IN31A-3715:
Issues with Describing the Uncertainties in Atmospheric Remote Sensing Measurements

Wednesday, 17 December 2014
David P Haffner1,2, Pawan K Bhartia2 and Natalya A Kramarova1,2, (1)Science Systems and Applications, Inc., Lanham, MD, United States, (2)NASA Goddard Space Flight Center, Greenbelt, MD, United States
Abstract:
Uncertainty in atmospheric measurements from satellites and other remote sensing platforms comes from several sources. Users are familiar with concepts of accuracy and precision for physical measurements made using instrumentation, but retrieval algorithms also frequently require statistical information since measurements alone may not completely determine the parameter of interest. This statistical information has uncertainty associated with it as well, and it often contributes a sizeable fraction to the total uncertainty. The precise combination of physical and statistical information in remotely sensed data can vary with season, latitude, altitude, and conditions of measurement. While this picture is complex, it is important to clearly define the overall uncertainty for users without oversimplifying so they can interpret the data correctly. Assessment of trends, quantification of radiative forcing and chemical budgets, and comparisons of models with satellite observations all benefit from having adequate uncertainty information. But even today, terminology and interpretation of these uncertainties is a hot topic of discussion among experts. Based on our experience producing a 44 year-long dataset of total ozone and ozone profiles, we discuss our ideas for describing uncertainty in atmospheric datasets for global change research.
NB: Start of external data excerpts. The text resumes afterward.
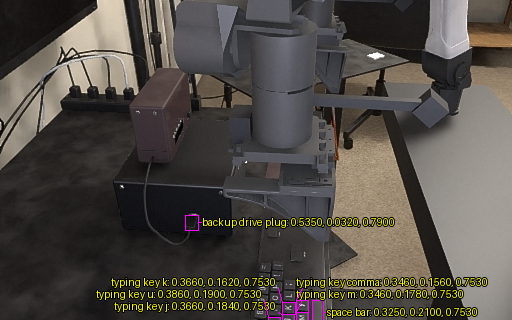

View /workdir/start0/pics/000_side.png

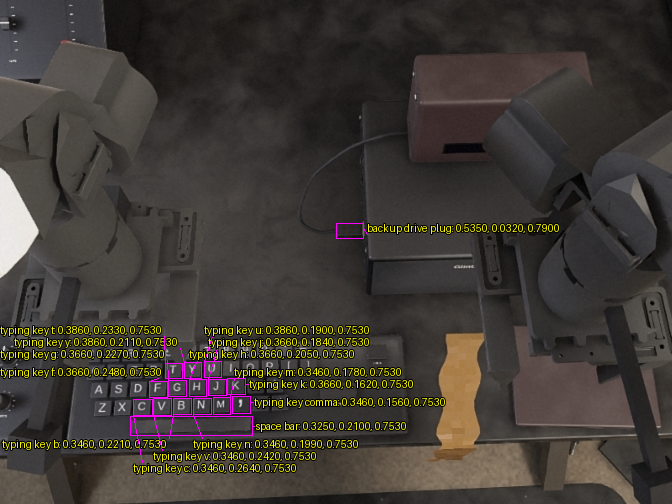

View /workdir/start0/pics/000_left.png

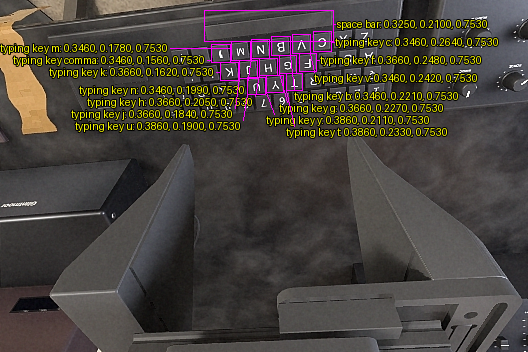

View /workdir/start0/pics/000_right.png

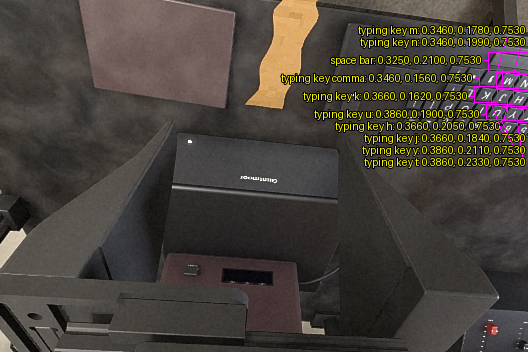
Assumptions about the atmosphere used in retrievals can also be provided with exact information detailing how the final product depends on these assumptions. As a practical example, we discuss our modifications to the Total Ozone Mapping Spectrometer (TOMS) algorithm in Version 9 to provide robust uncertainties for each measurement and supply as much useful information to users as possible. Finally, we describe how uncertainties in individual measurements combine when the data are aggregated in time and space.